Mantegna complains to Lodovico Gonzaga

Mantegna complains to Lodovico Gonzaga

Mantegna was noted for a somewhat prickly personality, and his querulous letter, coming after almost twenty years of service, should be taken with a grain of salt. The marquis’ response was polite and measured.

Your Excellency: you remember how you sent Lucca Tagliapietra to me with letters of credence when I was in Padua in 1458; the said Luca declared many things to me by word of mouth on Your Excellency’s behalf: principally how much you desired to have certain works by my hand and how well disposed Your Excellency was towards me, suggesting that if I was not satisfied with the terms you offered me that I should say so, and making many other generous offers. Wherefore in spite of the many persuasions of others to the contrary, I decided wholeheartedly to enter the service of Your Excellency, with the intention of so working that you could boast of having what no other Lord of Italy has: thus I did.

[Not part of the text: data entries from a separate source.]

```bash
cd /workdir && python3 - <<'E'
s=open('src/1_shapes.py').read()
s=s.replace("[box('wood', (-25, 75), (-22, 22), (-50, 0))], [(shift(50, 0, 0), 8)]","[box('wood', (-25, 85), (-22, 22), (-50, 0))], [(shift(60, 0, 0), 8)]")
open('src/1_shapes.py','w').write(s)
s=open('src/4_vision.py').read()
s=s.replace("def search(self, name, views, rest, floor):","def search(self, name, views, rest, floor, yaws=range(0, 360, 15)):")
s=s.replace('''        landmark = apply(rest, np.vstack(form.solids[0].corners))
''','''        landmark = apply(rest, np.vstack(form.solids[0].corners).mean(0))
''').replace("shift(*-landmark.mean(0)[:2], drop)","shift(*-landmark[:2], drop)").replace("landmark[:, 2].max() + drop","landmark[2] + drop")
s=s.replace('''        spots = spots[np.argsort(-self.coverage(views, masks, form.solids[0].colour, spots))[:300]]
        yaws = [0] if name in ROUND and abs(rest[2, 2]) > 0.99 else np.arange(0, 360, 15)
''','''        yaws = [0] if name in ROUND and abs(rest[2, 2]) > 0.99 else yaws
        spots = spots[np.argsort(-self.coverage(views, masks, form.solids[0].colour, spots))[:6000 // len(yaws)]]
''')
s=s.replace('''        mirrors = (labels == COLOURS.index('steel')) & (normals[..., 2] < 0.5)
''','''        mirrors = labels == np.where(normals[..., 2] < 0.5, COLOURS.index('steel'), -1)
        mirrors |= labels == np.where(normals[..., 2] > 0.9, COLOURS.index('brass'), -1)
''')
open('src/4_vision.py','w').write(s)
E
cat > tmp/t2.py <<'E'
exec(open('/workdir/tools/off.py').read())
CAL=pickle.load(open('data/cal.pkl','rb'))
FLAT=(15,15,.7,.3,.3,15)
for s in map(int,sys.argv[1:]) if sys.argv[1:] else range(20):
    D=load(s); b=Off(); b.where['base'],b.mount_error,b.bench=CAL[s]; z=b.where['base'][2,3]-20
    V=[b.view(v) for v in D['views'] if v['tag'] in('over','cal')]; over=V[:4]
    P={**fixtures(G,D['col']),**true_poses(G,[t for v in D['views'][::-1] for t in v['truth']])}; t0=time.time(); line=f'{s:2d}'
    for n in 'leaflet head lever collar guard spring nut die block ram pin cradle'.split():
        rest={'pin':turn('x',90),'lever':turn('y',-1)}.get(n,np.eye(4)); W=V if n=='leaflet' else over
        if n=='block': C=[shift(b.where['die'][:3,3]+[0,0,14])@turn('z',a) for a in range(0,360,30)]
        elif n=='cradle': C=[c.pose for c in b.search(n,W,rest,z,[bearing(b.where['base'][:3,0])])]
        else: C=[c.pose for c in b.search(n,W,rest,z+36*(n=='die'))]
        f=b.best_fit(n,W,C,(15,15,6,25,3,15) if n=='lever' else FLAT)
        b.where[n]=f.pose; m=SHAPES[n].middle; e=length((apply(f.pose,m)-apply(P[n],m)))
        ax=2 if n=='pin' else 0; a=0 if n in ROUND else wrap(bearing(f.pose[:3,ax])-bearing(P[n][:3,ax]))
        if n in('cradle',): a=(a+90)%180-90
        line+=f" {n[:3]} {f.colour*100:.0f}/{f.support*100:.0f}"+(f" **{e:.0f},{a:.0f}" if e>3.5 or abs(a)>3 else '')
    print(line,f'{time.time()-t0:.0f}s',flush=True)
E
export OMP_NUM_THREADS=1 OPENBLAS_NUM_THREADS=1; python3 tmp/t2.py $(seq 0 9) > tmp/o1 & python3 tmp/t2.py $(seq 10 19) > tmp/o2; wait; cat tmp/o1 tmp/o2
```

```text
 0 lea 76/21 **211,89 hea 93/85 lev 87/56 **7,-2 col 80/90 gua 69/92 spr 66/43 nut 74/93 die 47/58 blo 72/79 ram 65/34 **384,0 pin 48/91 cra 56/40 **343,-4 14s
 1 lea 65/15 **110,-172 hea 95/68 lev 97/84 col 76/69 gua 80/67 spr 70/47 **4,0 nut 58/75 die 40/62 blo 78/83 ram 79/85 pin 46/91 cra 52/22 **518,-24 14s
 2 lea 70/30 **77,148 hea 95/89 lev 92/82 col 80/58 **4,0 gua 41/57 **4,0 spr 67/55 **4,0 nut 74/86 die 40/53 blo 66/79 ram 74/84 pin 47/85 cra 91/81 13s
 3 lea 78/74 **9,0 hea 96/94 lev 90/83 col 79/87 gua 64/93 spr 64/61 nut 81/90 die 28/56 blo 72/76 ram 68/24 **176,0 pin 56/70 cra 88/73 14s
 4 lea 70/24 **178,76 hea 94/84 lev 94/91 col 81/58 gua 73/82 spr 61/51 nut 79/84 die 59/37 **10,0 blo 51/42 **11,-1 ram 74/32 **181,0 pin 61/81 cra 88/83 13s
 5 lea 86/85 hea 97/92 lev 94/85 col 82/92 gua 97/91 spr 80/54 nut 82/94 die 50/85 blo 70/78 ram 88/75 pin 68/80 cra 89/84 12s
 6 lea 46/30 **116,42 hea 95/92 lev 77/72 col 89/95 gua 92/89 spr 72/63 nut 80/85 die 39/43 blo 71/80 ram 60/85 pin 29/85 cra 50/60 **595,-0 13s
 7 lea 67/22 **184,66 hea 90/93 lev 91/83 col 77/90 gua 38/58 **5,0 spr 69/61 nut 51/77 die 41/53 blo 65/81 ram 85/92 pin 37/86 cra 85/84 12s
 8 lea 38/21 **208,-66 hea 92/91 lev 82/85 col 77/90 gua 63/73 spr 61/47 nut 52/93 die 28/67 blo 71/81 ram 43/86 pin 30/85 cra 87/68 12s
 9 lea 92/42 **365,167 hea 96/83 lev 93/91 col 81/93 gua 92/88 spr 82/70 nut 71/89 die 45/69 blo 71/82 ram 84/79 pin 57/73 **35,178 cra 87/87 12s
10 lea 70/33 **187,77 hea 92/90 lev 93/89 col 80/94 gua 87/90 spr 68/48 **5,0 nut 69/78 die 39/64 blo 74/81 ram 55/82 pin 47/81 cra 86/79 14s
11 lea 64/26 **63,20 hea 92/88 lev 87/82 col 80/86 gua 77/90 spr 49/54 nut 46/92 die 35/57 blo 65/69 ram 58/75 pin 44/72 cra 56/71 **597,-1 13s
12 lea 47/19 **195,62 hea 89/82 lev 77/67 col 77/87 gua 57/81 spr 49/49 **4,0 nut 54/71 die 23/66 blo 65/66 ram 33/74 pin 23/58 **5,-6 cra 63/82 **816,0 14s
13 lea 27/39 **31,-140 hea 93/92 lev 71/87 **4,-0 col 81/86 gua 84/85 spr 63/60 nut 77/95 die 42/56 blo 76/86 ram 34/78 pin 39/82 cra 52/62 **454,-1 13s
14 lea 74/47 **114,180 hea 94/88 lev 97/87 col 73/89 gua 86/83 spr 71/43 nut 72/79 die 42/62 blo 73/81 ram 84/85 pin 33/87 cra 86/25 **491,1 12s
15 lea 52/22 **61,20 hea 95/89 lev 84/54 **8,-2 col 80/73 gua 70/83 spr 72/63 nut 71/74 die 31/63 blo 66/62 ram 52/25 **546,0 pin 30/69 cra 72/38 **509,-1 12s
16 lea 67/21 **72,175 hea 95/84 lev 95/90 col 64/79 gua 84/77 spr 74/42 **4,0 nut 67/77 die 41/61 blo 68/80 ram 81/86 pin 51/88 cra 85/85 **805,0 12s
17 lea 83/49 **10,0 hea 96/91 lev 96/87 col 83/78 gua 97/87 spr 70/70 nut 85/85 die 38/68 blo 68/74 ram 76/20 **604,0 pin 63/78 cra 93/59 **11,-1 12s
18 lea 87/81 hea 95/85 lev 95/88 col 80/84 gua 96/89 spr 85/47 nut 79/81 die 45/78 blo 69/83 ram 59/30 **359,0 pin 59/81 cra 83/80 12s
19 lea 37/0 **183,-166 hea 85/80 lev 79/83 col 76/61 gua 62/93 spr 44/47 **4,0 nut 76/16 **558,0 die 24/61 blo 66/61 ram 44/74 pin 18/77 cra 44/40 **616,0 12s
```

But because it can be seen from the letters Your Excellency wrote to me containing such generous promises that if I bore myself in the manner of which Your Excellency was confident, you would make sure that the initial terms would be the least of the rewards I should receive from you, I have been in great hope, increasing all the time I have served Your Excellency, which is nearly nineteen years. And seeing the great remuneration of property, houses and other assets which have been lavished on your servants, I meanwhile still wait deservingly and neglected; it is five years since your Lordship promised to pay me with that property, which I do not reckon a good sign. I hoped that in that time your Excellency would have paid me with the said possession, that is the 800 ducats, and would have helped me further to pay the 600 ducats, as Your Excellency promised; and I still had hope that you would help me build the house as was promised. I find my affairs much more burdensome than I did when I came to settle with Your Excellency, with sons and daughters, one of whom I have to provide for in marriage, and seeing myself grow older every day, and thus is the state of my affairs…. Regarding the offers of Your Excellency and in the opinion of many in Italy, it appears that I swim in milk [i.e., am in milk and honey] under the shadow of your Serenity, to whom I humbly recommend myself.

Mantua, 13 May 1478

From your most dedicated servant

ANDREA MANTEGNA

———-

Translation in David S. Chambers, Patrons and Artists in the Italian Renaissance (Columbia, SC: University of South Carolina Press, 1971), pp. 119–20.